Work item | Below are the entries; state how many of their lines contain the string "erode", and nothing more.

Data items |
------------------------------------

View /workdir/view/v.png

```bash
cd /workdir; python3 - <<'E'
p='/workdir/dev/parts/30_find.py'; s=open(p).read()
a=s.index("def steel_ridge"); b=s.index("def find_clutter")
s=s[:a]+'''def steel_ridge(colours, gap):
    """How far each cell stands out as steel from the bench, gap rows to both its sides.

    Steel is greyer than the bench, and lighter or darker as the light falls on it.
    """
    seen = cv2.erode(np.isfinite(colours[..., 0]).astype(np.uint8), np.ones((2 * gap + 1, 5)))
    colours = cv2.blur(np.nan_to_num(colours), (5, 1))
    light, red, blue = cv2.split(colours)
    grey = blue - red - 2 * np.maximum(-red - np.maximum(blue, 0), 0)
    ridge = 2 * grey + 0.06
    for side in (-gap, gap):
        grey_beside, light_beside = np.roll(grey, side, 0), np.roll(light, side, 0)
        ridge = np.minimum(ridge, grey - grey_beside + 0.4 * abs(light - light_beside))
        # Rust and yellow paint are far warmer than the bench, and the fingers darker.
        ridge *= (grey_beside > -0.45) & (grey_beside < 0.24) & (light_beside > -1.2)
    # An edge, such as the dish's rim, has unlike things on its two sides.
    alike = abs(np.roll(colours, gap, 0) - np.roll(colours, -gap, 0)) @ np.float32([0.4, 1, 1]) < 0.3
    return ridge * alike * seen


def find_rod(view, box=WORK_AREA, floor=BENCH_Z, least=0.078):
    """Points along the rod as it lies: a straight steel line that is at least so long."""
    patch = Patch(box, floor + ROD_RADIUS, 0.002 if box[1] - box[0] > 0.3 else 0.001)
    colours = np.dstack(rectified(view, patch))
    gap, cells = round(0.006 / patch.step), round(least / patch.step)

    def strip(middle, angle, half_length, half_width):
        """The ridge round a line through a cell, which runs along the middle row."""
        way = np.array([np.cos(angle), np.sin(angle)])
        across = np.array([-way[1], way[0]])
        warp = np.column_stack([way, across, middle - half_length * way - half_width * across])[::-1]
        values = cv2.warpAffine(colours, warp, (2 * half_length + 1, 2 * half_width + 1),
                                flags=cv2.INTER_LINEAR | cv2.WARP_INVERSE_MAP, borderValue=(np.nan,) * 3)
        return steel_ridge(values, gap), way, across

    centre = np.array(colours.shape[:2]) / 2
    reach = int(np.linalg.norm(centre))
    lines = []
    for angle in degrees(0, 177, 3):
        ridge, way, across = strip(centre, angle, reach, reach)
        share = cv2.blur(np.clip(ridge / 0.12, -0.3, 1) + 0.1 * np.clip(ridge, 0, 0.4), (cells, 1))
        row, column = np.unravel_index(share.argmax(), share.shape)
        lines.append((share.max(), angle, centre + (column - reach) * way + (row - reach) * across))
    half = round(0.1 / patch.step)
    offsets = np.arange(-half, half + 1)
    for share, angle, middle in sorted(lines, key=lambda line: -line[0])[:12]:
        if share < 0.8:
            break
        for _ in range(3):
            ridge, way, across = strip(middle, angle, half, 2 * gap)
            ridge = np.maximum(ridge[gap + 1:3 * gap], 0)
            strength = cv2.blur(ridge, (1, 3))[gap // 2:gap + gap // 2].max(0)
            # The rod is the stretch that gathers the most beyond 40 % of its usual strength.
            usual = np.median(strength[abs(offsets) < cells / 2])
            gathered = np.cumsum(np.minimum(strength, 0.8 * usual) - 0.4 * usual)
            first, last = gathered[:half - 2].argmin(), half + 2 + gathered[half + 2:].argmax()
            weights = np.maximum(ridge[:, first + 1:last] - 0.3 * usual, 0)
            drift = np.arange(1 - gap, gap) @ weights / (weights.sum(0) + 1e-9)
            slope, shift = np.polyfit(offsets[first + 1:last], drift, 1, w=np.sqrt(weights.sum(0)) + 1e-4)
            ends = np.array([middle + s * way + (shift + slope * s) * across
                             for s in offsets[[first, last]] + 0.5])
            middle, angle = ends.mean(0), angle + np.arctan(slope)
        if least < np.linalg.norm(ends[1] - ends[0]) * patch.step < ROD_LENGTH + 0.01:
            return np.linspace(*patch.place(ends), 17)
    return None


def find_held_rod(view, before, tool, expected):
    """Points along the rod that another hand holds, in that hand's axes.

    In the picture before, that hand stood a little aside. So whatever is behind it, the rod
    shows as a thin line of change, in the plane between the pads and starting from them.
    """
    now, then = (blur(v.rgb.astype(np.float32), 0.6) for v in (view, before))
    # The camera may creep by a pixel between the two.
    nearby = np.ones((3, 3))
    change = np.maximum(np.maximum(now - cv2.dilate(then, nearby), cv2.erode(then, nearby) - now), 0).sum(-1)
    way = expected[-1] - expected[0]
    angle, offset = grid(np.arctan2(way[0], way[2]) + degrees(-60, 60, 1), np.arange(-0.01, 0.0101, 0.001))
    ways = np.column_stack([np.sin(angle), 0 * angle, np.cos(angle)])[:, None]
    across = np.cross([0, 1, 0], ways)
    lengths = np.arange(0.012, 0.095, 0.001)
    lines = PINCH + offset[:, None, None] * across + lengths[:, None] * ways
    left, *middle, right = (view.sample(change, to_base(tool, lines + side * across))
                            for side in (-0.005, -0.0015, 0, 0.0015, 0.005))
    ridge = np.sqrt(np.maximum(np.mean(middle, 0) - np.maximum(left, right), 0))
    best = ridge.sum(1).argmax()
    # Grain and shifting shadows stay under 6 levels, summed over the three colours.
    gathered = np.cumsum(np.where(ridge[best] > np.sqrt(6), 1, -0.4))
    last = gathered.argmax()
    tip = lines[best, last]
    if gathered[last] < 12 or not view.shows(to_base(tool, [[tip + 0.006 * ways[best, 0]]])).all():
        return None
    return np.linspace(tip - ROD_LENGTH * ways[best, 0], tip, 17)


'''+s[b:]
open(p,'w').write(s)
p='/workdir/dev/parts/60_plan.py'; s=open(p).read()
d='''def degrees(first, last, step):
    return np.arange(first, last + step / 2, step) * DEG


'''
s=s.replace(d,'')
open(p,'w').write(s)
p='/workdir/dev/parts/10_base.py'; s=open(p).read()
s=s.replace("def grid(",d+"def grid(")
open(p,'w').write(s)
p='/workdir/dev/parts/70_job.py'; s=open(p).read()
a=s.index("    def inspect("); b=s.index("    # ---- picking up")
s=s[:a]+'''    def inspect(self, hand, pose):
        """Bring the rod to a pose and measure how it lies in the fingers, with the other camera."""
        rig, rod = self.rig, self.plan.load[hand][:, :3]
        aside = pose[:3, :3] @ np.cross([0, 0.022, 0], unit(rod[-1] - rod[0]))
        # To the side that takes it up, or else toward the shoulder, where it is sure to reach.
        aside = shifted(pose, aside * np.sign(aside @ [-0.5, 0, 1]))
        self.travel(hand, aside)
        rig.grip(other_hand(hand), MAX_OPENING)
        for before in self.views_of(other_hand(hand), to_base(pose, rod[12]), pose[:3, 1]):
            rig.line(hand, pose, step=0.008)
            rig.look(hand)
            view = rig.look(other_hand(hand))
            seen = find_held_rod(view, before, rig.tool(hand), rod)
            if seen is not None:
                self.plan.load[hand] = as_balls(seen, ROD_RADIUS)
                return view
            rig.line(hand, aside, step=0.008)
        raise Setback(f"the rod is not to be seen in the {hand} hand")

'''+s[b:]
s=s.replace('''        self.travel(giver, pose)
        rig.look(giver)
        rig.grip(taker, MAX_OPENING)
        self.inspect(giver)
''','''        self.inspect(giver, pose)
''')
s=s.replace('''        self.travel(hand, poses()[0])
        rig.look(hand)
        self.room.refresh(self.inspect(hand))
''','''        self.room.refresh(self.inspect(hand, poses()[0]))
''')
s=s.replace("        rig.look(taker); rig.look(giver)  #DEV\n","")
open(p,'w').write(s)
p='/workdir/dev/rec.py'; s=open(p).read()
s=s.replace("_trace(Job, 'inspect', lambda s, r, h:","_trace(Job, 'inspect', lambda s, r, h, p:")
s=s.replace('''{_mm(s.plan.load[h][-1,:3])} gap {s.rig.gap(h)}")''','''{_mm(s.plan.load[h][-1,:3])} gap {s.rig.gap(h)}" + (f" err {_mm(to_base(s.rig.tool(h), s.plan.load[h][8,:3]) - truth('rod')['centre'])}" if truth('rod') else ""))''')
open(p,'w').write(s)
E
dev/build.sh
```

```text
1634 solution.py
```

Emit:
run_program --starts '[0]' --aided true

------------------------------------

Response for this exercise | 2